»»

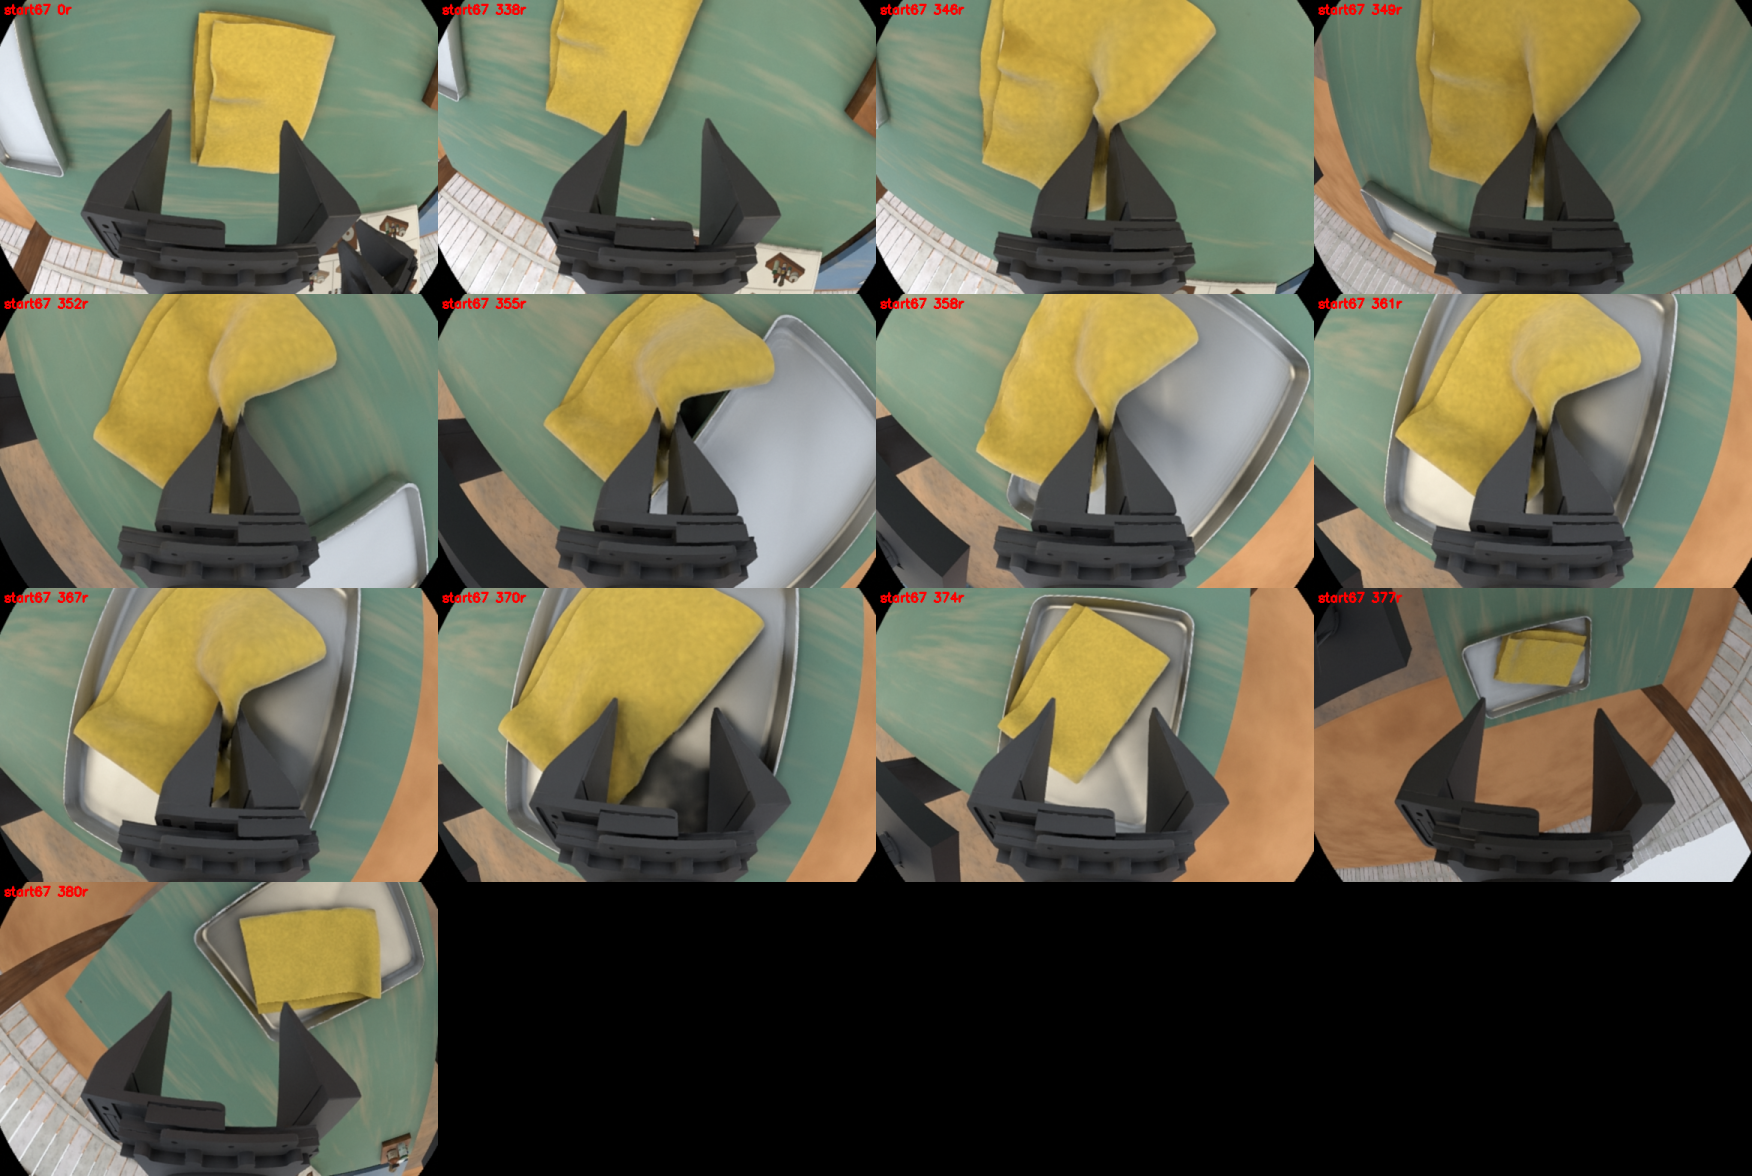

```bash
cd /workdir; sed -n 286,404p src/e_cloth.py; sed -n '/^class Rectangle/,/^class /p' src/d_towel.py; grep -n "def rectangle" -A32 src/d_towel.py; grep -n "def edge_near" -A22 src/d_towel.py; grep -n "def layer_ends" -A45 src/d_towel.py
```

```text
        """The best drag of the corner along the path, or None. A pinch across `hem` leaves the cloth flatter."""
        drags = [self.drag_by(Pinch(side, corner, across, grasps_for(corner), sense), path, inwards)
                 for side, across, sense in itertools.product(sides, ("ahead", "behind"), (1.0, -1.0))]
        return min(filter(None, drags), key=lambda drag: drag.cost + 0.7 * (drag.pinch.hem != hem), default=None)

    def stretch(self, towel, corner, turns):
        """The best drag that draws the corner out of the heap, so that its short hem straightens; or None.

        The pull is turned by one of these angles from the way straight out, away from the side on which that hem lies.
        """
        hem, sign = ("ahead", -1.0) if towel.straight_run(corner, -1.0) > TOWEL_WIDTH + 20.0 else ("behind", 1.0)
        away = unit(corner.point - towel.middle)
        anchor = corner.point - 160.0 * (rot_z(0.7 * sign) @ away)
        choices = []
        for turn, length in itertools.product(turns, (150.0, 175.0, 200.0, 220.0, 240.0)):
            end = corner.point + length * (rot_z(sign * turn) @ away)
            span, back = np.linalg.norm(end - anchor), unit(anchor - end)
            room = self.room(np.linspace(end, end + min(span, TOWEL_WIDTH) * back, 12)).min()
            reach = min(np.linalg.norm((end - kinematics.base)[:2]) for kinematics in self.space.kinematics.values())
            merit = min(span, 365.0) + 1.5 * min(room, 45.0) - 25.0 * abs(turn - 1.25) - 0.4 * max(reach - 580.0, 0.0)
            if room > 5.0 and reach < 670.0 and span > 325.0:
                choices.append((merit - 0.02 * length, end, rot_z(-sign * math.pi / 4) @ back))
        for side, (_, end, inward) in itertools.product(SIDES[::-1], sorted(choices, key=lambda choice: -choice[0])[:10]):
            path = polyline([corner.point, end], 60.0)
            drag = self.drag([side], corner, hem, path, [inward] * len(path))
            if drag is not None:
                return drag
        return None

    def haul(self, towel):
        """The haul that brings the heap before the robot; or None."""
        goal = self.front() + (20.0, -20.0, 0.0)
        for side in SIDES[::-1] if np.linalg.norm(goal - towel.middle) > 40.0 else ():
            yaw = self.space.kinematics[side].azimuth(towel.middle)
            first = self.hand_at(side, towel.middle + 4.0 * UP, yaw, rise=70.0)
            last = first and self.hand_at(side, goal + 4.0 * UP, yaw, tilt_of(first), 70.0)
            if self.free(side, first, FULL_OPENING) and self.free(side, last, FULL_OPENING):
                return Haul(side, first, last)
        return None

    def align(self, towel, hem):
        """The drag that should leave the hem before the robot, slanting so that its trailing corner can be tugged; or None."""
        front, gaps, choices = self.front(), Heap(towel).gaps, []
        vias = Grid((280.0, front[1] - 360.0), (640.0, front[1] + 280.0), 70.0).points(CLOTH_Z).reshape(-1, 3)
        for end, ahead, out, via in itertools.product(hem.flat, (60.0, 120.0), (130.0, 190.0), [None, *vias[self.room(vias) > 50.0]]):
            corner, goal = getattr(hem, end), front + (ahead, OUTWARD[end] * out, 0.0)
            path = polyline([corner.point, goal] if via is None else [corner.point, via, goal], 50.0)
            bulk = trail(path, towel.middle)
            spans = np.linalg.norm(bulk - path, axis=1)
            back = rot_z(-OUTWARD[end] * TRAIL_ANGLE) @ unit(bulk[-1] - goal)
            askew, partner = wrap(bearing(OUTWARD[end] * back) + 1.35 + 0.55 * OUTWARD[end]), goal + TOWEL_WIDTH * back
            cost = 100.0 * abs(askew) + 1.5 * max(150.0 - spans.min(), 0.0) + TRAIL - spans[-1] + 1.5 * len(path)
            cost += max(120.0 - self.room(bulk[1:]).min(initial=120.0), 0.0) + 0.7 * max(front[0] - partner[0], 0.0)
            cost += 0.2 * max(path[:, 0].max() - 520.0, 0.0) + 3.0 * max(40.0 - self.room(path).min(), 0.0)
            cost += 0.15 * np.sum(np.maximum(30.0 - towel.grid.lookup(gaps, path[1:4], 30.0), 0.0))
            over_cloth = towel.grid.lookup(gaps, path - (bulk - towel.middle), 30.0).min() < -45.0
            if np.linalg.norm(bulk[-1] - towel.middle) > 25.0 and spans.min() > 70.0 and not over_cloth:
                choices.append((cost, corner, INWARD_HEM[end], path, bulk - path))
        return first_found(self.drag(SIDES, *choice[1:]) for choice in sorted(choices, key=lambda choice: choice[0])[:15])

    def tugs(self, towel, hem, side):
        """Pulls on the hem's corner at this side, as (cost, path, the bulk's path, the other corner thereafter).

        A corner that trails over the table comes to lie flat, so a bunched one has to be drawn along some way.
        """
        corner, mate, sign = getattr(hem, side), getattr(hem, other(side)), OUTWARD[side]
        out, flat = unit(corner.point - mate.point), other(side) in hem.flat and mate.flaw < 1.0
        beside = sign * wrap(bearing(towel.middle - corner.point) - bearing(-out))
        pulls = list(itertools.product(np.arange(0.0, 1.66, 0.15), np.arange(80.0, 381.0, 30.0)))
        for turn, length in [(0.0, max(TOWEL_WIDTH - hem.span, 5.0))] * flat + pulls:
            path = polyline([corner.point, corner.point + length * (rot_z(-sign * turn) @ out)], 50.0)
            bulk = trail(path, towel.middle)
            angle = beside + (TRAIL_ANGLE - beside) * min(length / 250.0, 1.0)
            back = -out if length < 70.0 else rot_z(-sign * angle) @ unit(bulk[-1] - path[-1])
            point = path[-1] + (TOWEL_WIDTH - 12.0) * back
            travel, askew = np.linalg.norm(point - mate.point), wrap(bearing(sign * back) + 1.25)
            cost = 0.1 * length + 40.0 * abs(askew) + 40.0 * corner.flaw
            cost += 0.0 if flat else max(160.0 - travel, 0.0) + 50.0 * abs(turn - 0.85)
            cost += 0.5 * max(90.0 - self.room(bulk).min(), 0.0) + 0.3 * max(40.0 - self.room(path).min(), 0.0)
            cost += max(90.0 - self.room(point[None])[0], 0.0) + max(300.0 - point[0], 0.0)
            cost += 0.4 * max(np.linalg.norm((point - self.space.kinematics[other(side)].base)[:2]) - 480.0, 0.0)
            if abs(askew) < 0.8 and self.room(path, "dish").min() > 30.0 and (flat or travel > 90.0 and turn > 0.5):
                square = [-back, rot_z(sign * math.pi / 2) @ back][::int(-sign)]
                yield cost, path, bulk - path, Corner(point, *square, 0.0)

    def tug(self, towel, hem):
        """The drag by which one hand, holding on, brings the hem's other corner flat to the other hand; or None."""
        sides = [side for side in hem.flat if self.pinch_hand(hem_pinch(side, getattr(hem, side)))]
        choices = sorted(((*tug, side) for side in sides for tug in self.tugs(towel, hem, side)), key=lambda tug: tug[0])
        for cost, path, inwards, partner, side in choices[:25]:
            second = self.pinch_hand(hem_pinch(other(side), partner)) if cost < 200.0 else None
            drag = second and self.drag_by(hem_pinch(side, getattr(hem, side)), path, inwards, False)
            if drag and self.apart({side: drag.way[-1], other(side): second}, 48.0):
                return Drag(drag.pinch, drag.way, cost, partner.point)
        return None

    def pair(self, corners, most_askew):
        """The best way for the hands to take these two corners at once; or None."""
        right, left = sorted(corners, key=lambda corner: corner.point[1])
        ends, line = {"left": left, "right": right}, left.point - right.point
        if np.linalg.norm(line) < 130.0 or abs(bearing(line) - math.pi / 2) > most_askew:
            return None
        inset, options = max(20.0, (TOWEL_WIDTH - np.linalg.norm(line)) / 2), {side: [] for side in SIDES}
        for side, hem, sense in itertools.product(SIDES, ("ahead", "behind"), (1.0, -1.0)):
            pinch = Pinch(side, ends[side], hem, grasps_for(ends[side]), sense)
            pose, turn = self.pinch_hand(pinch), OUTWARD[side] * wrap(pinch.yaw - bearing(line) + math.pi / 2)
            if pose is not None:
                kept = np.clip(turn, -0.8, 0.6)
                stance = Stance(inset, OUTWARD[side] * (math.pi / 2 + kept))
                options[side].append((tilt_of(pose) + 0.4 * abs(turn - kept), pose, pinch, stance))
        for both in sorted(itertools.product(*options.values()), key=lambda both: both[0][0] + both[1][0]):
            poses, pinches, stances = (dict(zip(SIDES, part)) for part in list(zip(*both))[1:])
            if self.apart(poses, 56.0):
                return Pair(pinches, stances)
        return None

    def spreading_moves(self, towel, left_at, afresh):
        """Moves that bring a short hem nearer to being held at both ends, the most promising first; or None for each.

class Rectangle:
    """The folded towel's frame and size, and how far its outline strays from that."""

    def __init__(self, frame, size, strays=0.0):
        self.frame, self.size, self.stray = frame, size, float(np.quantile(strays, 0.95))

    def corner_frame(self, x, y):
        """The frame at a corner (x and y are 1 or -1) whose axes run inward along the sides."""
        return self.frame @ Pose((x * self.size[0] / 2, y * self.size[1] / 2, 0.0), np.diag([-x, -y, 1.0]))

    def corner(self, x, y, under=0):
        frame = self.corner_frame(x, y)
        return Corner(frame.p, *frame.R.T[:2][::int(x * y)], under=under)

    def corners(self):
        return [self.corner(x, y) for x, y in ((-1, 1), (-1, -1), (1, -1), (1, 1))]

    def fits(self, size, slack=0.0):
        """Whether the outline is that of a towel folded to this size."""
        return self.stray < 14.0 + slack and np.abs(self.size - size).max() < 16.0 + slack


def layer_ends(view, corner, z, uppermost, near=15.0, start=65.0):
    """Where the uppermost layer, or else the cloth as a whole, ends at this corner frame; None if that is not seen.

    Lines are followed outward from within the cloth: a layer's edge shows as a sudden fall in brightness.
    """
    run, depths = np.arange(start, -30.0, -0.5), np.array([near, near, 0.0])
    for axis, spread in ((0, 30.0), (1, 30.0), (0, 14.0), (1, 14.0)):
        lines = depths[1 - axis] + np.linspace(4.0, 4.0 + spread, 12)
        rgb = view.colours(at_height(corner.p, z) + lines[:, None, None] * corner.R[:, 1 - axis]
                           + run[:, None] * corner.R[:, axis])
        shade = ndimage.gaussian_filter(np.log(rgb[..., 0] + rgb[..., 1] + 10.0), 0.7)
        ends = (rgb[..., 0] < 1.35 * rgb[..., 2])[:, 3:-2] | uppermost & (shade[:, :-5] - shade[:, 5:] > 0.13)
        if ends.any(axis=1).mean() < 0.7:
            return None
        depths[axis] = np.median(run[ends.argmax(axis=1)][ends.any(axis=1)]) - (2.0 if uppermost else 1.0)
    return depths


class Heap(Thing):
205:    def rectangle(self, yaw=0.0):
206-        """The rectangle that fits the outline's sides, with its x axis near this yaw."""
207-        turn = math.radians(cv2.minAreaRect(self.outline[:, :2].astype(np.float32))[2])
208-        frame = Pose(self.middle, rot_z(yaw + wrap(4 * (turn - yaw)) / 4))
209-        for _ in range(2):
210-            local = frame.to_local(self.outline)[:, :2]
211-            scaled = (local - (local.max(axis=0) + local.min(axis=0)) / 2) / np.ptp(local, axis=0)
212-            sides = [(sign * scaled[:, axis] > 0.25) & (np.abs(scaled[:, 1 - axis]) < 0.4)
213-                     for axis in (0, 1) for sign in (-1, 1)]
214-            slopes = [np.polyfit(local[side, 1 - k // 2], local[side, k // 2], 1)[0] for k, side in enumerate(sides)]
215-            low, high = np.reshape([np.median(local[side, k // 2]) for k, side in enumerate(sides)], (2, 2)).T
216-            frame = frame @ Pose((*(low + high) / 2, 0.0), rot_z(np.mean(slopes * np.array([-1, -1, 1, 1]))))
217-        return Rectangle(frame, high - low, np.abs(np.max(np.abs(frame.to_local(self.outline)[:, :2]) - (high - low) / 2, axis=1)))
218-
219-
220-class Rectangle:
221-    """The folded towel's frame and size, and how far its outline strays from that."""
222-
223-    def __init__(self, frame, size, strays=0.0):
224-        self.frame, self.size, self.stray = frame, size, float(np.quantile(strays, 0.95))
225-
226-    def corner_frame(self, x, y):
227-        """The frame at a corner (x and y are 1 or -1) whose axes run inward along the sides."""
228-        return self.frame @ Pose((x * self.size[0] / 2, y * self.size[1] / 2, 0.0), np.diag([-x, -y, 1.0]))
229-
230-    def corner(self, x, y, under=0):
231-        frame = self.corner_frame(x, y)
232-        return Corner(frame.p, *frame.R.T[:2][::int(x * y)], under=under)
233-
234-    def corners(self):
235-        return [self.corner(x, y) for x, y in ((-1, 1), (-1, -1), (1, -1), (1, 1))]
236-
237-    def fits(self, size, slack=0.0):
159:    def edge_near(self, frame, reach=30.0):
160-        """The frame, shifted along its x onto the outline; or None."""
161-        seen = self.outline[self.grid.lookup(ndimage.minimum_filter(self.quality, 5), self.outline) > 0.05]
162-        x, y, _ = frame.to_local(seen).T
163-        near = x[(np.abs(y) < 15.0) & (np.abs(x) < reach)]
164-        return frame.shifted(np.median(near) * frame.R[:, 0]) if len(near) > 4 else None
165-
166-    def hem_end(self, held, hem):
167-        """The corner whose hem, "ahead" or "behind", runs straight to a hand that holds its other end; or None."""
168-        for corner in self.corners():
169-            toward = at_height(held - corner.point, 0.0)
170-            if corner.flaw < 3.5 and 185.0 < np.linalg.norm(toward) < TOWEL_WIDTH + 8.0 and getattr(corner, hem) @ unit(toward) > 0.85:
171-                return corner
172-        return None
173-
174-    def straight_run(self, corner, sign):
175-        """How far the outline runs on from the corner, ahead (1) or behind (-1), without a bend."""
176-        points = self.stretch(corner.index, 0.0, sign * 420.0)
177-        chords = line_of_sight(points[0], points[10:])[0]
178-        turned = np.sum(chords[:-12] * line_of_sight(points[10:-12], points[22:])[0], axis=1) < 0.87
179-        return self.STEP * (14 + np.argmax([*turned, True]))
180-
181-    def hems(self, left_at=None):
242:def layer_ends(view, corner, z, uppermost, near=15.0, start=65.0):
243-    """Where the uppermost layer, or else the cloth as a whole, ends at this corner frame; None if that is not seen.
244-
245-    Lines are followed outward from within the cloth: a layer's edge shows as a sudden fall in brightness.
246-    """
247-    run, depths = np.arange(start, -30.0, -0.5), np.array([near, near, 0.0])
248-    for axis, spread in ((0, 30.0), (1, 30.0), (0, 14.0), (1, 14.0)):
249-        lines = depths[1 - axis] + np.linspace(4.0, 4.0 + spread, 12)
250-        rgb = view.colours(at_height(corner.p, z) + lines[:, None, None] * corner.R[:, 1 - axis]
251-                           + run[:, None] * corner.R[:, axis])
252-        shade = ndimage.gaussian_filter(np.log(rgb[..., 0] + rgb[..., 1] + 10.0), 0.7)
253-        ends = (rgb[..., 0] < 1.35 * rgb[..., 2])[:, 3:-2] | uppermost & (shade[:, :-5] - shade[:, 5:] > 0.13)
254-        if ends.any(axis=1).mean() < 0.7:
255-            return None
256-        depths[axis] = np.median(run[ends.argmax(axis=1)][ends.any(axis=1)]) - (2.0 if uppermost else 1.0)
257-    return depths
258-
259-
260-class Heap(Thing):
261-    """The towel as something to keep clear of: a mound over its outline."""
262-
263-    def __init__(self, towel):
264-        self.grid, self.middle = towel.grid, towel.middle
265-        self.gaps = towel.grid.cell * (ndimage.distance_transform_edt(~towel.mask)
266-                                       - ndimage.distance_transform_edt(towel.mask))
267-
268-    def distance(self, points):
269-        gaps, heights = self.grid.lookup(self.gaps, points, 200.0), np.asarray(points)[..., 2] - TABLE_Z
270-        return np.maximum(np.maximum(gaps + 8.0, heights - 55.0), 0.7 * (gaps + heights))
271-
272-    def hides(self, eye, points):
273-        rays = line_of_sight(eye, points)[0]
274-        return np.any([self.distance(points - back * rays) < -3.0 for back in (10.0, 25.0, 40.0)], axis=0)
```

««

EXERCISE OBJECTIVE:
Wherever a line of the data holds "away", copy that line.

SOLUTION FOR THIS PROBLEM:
        The pull is turned by one of these angles from the way straight out, away from the side on which that hem lies.
        away = unit(corner.point - towel.middle)
        anchor = corner.point - 160.0 * (rot_z(0.7 * sign) @ away)
            end = corner.point + length * (rot_z(sign * turn) @ away)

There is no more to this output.